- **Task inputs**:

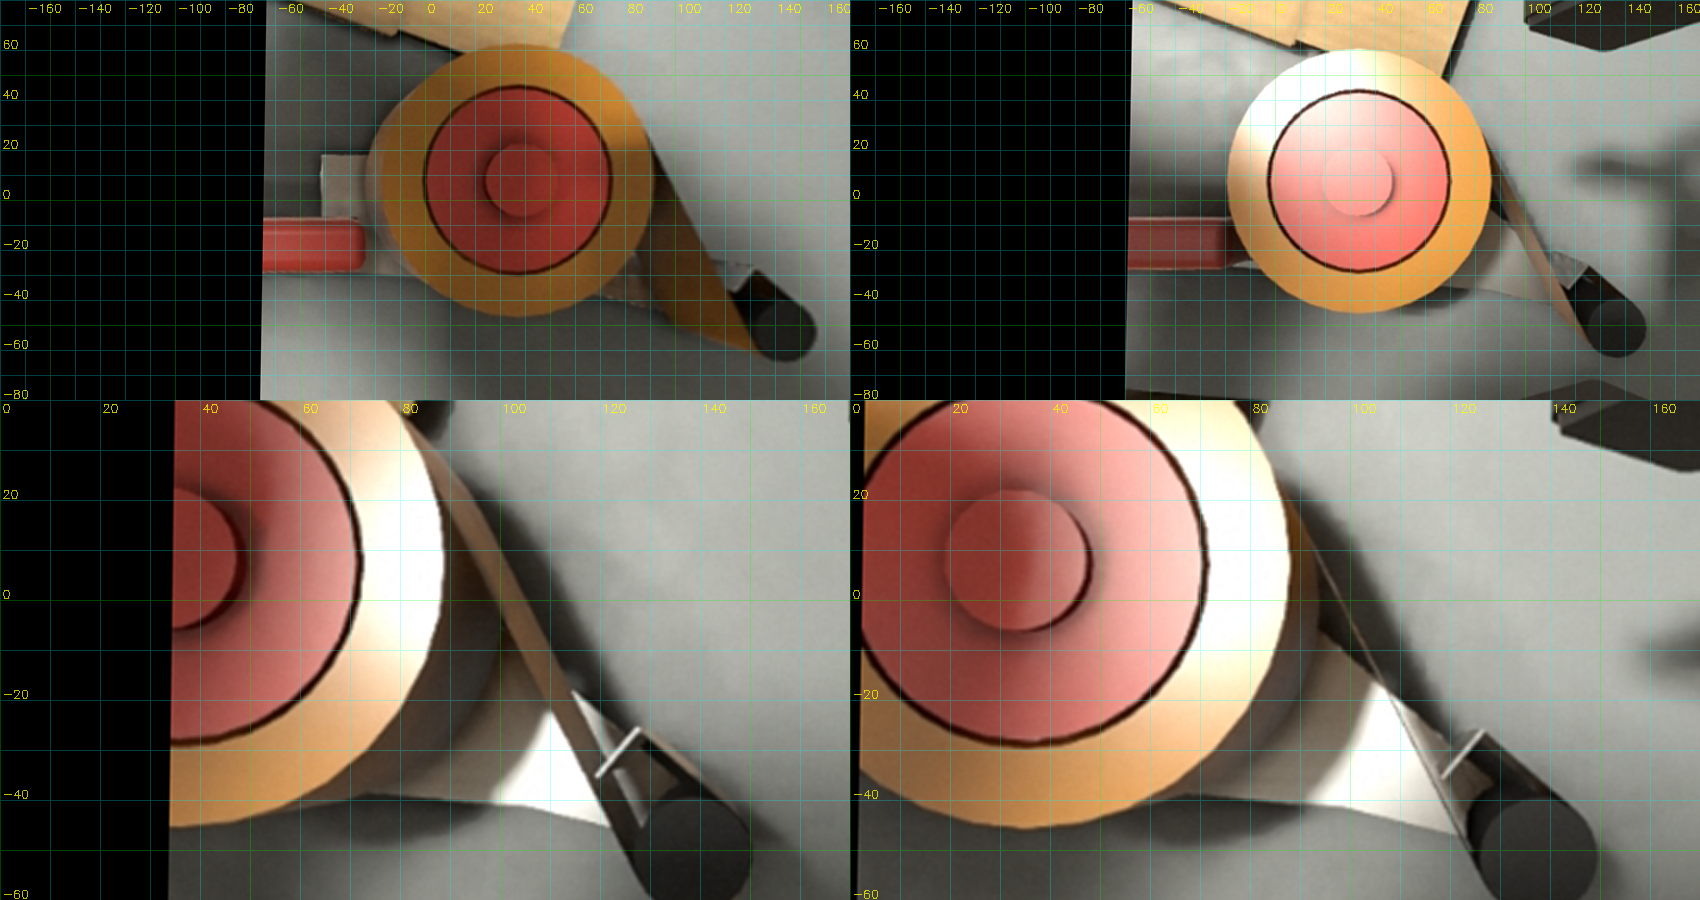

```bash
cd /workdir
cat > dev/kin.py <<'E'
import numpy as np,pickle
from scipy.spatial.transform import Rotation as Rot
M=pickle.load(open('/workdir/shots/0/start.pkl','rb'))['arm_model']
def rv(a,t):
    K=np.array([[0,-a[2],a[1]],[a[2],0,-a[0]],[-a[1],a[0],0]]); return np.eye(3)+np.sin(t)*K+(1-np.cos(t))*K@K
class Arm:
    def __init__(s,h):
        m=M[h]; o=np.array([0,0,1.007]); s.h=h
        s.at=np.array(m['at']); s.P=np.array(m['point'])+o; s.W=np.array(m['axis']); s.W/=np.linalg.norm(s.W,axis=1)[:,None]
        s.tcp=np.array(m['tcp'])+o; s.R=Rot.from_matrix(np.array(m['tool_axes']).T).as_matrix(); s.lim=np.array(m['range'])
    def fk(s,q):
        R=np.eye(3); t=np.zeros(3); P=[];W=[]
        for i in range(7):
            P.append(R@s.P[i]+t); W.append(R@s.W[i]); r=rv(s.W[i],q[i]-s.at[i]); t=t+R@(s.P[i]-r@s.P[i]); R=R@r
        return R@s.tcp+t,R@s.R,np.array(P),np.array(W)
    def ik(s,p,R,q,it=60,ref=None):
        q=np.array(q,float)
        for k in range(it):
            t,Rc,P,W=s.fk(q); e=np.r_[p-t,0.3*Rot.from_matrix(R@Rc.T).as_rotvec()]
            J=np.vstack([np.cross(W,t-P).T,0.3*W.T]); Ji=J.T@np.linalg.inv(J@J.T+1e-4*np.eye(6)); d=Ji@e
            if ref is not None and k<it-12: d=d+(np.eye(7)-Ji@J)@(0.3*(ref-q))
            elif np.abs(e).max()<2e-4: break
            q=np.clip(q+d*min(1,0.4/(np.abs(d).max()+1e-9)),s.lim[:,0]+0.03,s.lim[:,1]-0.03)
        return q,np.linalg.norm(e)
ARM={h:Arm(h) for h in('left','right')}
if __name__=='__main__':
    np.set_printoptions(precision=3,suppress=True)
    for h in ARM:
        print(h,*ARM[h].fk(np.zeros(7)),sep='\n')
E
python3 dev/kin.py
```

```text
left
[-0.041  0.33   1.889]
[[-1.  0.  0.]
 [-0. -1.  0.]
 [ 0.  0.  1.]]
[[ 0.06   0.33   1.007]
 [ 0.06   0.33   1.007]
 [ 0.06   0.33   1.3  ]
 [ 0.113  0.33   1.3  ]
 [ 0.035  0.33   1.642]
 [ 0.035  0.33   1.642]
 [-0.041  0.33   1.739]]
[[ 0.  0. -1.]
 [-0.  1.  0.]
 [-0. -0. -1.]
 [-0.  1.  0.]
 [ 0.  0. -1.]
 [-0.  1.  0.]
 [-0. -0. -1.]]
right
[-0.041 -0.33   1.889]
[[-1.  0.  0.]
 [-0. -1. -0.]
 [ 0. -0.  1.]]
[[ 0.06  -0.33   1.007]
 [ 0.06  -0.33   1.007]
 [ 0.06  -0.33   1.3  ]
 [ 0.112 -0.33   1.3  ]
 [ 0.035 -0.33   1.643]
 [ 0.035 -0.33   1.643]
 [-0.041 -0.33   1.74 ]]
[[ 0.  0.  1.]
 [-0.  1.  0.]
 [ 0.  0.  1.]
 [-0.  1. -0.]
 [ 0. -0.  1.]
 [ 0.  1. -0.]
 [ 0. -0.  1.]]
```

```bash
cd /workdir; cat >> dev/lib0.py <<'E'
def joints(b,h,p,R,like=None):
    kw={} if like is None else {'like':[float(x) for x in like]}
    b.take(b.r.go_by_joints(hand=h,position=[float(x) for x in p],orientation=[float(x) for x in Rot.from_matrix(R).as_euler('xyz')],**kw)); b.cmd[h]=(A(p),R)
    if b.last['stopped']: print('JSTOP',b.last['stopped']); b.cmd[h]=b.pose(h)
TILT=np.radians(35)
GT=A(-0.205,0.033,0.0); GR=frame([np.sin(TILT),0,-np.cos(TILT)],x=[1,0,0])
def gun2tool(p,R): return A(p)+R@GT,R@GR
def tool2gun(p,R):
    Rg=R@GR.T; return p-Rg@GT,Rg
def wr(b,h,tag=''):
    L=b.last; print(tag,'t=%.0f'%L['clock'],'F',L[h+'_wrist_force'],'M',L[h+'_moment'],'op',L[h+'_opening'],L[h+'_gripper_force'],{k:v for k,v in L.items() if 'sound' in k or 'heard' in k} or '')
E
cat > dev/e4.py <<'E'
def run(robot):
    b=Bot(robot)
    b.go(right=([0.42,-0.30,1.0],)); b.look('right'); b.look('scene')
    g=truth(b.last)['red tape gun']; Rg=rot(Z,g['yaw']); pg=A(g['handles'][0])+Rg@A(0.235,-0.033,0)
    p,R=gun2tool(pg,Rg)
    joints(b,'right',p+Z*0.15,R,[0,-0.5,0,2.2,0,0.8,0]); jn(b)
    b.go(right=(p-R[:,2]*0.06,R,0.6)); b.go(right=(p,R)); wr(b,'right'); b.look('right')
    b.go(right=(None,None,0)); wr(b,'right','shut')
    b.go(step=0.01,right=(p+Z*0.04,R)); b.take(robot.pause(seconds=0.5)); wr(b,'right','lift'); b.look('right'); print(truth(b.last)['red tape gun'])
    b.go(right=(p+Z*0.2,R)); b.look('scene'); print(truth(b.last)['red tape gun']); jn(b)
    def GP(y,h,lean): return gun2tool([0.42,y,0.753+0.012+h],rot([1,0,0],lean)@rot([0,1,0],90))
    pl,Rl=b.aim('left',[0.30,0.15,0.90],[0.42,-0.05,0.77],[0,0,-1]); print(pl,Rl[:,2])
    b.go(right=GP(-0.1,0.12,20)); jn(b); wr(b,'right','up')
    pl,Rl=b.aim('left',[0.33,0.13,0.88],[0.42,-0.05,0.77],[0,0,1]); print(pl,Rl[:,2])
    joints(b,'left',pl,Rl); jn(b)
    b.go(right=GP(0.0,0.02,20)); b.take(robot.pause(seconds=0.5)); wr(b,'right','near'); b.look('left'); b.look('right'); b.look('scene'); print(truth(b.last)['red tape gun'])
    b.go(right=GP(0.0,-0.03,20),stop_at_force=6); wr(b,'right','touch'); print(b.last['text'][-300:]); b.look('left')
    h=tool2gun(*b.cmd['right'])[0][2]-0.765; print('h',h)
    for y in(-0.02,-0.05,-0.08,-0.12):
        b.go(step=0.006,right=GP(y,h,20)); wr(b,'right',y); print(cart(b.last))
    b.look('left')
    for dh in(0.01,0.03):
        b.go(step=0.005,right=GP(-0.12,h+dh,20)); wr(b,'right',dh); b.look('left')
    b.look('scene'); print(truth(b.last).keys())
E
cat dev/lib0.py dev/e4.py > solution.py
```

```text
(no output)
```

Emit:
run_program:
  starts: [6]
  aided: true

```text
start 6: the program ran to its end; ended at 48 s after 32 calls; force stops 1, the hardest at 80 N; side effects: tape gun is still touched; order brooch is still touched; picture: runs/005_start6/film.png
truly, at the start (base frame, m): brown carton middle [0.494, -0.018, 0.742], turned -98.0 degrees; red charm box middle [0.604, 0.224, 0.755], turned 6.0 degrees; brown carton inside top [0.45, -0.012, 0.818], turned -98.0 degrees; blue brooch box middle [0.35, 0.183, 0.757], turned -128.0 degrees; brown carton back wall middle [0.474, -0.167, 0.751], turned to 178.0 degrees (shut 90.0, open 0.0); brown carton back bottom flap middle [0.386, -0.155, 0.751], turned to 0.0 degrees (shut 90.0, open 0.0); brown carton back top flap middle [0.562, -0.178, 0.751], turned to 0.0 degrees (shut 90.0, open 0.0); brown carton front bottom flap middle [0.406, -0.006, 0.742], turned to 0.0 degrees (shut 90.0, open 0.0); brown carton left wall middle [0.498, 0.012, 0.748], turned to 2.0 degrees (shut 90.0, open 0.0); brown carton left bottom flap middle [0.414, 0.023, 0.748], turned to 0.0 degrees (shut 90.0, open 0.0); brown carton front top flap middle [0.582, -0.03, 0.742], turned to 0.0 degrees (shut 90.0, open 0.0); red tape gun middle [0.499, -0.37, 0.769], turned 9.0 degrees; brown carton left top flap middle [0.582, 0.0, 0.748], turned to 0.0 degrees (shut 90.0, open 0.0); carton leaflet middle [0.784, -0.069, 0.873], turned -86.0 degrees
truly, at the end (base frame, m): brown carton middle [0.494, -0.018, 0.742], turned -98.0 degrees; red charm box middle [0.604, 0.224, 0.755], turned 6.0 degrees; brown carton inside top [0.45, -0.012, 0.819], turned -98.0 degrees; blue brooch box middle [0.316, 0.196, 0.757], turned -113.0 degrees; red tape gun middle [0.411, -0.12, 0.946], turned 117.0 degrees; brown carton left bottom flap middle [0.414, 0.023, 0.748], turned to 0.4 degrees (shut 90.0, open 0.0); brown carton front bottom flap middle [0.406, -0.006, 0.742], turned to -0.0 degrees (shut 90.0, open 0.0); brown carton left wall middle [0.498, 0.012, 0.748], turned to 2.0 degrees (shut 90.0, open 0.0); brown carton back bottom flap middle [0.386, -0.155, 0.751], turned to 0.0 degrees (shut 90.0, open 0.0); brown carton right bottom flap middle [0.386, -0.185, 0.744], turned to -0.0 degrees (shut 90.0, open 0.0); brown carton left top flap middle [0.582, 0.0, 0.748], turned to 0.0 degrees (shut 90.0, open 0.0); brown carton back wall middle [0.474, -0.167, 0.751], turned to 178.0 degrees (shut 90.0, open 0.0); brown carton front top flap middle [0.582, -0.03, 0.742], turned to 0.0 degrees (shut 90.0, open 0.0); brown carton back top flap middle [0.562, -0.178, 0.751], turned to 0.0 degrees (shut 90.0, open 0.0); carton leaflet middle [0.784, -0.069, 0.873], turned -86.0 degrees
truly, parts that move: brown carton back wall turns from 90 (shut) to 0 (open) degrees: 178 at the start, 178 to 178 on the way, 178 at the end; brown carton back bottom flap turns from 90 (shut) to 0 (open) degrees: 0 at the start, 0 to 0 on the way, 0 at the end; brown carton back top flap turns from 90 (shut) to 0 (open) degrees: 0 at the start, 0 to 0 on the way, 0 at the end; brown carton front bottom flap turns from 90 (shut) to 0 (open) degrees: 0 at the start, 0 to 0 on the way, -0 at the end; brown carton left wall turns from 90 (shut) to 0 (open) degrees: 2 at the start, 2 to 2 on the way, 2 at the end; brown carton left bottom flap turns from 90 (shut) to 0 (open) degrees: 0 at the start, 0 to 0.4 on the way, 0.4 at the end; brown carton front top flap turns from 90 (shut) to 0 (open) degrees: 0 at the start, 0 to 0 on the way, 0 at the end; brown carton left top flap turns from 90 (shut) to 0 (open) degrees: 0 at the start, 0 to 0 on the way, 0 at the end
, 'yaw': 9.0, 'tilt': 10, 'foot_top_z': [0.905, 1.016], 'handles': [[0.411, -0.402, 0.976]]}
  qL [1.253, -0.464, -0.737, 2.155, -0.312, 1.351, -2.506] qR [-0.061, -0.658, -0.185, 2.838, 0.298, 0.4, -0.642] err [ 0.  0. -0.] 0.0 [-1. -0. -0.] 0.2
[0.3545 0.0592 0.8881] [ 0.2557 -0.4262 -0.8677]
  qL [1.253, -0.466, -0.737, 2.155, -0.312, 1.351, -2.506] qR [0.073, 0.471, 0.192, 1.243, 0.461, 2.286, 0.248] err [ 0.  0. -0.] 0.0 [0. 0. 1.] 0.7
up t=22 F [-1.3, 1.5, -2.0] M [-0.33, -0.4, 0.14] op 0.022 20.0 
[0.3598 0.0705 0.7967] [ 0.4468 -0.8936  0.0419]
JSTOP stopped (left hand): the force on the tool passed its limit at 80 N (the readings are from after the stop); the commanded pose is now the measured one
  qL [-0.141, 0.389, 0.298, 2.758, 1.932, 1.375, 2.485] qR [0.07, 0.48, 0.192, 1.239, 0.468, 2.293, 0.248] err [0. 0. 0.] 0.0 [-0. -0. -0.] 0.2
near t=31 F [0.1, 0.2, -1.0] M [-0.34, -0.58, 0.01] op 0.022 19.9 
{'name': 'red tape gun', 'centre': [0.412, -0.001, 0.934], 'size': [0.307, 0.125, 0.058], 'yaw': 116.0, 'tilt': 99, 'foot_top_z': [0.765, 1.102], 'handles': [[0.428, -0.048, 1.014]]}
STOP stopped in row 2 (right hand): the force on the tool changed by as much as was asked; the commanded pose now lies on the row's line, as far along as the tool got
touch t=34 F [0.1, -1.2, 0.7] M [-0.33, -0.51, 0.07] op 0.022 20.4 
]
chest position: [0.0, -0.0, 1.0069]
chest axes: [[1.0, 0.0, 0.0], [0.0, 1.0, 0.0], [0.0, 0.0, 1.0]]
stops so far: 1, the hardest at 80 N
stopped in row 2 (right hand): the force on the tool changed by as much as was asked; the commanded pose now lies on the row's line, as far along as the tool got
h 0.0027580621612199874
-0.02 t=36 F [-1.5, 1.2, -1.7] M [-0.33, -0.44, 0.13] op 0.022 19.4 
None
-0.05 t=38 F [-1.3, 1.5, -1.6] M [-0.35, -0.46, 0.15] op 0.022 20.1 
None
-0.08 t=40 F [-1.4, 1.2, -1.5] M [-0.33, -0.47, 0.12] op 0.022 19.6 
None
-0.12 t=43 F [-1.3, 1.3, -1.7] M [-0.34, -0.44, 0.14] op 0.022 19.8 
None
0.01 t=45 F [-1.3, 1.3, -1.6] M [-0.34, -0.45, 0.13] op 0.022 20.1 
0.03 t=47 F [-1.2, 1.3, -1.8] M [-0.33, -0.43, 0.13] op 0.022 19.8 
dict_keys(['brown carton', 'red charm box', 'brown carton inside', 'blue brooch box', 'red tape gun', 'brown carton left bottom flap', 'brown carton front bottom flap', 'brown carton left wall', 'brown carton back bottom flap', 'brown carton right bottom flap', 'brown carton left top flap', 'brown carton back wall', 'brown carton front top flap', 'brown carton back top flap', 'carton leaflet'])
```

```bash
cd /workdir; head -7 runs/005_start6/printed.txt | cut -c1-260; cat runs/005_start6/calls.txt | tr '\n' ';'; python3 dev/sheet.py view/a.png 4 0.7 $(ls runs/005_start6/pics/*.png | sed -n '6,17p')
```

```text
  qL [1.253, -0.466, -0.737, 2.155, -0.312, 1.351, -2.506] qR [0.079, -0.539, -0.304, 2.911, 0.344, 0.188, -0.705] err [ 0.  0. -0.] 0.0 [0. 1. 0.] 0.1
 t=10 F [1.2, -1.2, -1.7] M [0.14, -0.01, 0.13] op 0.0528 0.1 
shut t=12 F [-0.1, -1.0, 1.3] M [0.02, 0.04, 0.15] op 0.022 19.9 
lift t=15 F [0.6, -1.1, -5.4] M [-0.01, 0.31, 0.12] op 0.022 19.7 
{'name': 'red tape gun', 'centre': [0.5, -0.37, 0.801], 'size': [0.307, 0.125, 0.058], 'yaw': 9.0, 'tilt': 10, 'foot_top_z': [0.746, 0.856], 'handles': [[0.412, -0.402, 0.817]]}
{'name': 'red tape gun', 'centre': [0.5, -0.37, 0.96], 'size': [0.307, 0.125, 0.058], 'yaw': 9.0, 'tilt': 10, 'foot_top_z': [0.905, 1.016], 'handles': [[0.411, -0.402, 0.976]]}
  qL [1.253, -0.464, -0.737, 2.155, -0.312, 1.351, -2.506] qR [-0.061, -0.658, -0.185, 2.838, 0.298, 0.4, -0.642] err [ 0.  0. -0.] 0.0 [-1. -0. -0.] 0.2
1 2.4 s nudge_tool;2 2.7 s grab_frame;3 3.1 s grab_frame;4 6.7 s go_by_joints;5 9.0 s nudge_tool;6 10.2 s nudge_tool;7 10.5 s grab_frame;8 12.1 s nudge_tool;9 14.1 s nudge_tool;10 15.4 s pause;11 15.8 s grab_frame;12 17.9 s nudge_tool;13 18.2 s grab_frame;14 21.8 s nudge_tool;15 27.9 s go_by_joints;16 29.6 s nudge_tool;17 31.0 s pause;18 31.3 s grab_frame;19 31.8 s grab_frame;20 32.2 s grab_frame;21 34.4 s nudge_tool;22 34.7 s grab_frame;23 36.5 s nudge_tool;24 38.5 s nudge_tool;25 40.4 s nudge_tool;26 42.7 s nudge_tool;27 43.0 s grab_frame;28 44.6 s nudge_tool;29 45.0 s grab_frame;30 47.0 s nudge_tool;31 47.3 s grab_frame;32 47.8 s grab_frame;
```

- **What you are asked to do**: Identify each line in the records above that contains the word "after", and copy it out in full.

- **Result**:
start 6: the program ran to its end; ended at 48 s after 32 calls; force stops 1, the hardest at 80 N; side effects: tape gun is still touched; order brooch is still touched; picture: runs/005_start6/film.png
JSTOP stopped (left hand): the force on the tool passed its limit at 80 N (the readings are from after the stop); the commanded pose is now the measured one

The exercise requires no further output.